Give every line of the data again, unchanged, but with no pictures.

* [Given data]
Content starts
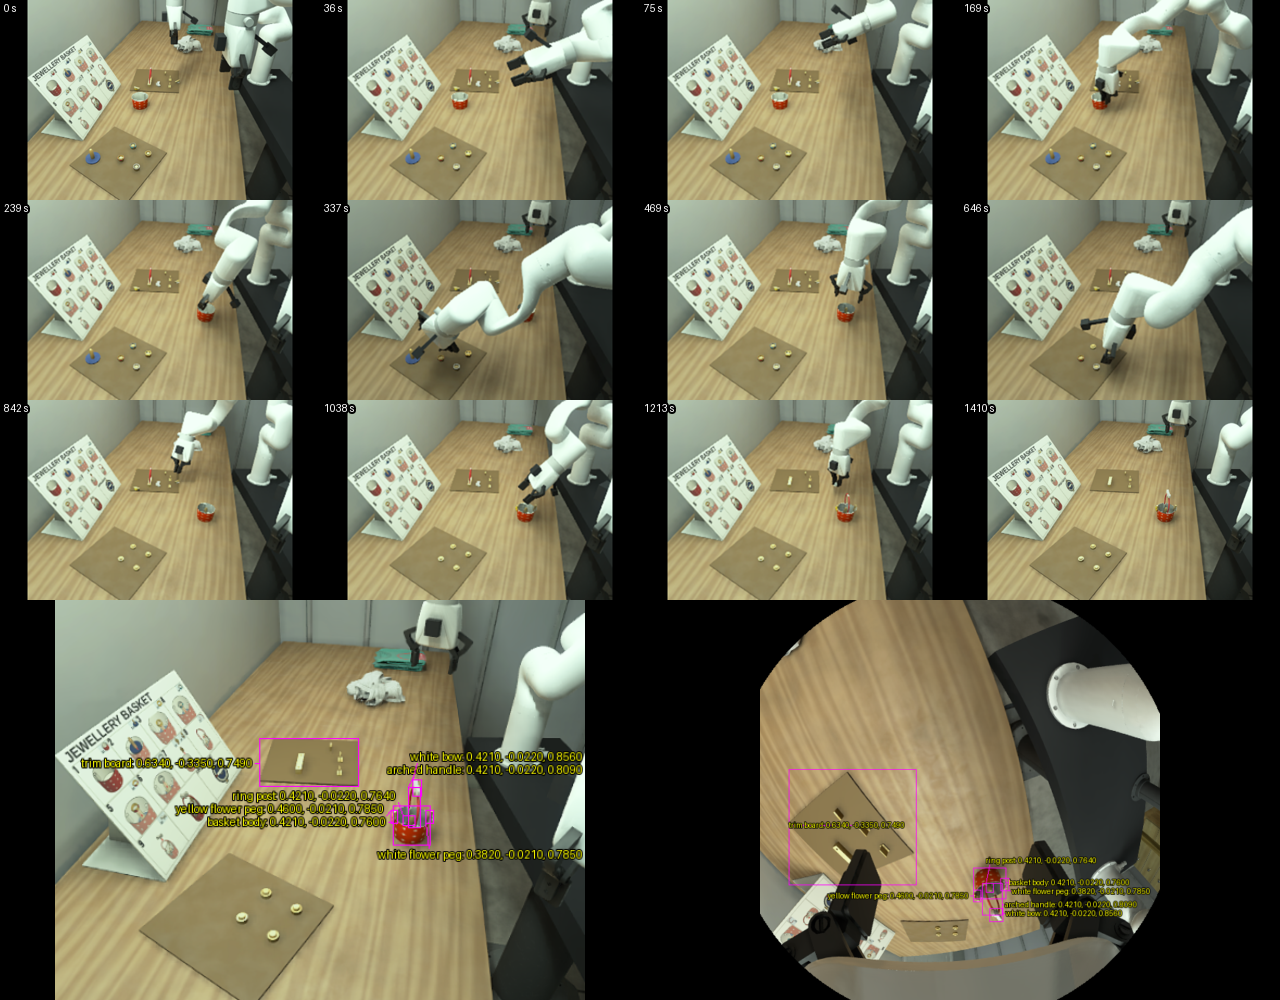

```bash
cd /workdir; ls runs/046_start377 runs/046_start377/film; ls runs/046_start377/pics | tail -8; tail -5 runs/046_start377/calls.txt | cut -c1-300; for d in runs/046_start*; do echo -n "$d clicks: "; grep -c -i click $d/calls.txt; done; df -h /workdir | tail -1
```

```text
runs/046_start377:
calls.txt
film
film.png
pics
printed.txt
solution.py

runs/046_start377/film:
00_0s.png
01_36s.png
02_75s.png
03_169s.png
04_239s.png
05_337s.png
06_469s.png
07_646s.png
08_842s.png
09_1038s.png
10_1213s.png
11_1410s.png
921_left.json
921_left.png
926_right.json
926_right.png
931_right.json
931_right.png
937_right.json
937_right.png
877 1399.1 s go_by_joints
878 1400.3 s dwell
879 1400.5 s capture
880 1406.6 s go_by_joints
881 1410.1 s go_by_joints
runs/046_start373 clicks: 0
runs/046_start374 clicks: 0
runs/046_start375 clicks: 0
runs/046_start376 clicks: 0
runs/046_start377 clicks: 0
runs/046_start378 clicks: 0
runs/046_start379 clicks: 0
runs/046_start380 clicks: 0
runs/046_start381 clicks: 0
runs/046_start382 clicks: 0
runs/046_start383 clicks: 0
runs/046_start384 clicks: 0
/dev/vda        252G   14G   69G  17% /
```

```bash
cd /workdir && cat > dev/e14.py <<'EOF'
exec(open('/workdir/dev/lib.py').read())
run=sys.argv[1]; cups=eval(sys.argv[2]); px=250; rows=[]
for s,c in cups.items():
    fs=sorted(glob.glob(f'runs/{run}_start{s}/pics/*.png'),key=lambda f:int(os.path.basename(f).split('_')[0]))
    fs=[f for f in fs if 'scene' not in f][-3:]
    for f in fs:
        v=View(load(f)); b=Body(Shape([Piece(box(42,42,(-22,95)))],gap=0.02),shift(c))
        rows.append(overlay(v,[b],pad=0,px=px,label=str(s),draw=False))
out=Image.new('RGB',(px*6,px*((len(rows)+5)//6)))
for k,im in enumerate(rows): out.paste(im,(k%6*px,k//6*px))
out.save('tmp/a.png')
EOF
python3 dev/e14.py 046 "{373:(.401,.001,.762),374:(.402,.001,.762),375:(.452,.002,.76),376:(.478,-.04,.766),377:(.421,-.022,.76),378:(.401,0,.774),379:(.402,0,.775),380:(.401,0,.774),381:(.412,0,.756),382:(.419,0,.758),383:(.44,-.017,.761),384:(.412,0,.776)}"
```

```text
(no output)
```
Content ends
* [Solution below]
```bash
cd /workdir; ls runs/046_start377 runs/046_start377/film; ls runs/046_start377/pics | tail -8; tail -5 runs/046_start377/calls.txt | cut -c1-300; for d in runs/046_start*; do echo -n "$d clicks: "; grep -c -i click $d/calls.txt; done; df -h /workdir | tail -1
```

```text
runs/046_start377:
calls.txt
film
film.png
pics
printed.txt
solution.py

runs/046_start377/film:
00_0s.png
01_36s.png
02_75s.png
03_169s.png
04_239s.png
05_337s.png
06_469s.png
07_646s.png
08_842s.png
09_1038s.png
10_1213s.png
11_1410s.png
921_left.json
921_left.png
926_right.json
926_right.png
931_right.json
931_right.png
937_right.json
937_right.png
877 1399.1 s go_by_joints
878 1400.3 s dwell
879 1400.5 s capture
880 1406.6 s go_by_joints
881 1410.1 s go_by_joints
runs/046_start373 clicks: 0
runs/046_start374 clicks: 0
runs/046_start375 clicks: 0
runs/046_start376 clicks: 0
runs/046_start377 clicks: 0
runs/046_start378 clicks: 0
runs/046_start379 clicks: 0
runs/046_start380 clicks: 0
runs/046_start381 clicks: 0
runs/046_start382 clicks: 0
runs/046_start383 clicks: 0
runs/046_start384 clicks: 0
/dev/vda        252G   14G   69G  17% /
```

```bash
cd /workdir && cat > dev/e14.py <<'EOF'
exec(open('/workdir/dev/lib.py').read())
run=sys.argv[1]; cups=eval(sys.argv[2]); px=250; rows=[]
for s,c in cups.items():
    fs=sorted(glob.glob(f'runs/{run}_start{s}/pics/*.png'),key=lambda f:int(os.path.basename(f).split('_')[0]))
    fs=[f for f in fs if 'scene' not in f][-3:]
    for f in fs:
        v=View(load(f)); b=Body(Shape([Piece(box(42,42,(-22,95)))],gap=0.02),shift(c))
        rows.append(overlay(v,[b],pad=0,px=px,label=str(s),draw=False))
out=Image.new('RGB',(px*6,px*((len(rows)+5)//6)))
for k,im in enumerate(rows): out.paste(im,(k%6*px,k//6*px))
out.save('tmp/a.png')
EOF
python3 dev/e14.py 046 "{373:(.401,.001,.762),374:(.402,.001,.762),375:(.452,.002,.76),376:(.478,-.04,.766),377:(.421,-.022,.76),378:(.401,0,.774),379:(.402,0,.775),380:(.401,0,.774),381:(.412,0,.756),382:(.419,0,.758),383:(.44,-.017,.761),384:(.412,0,.776)}"
```

```text
(no output)
```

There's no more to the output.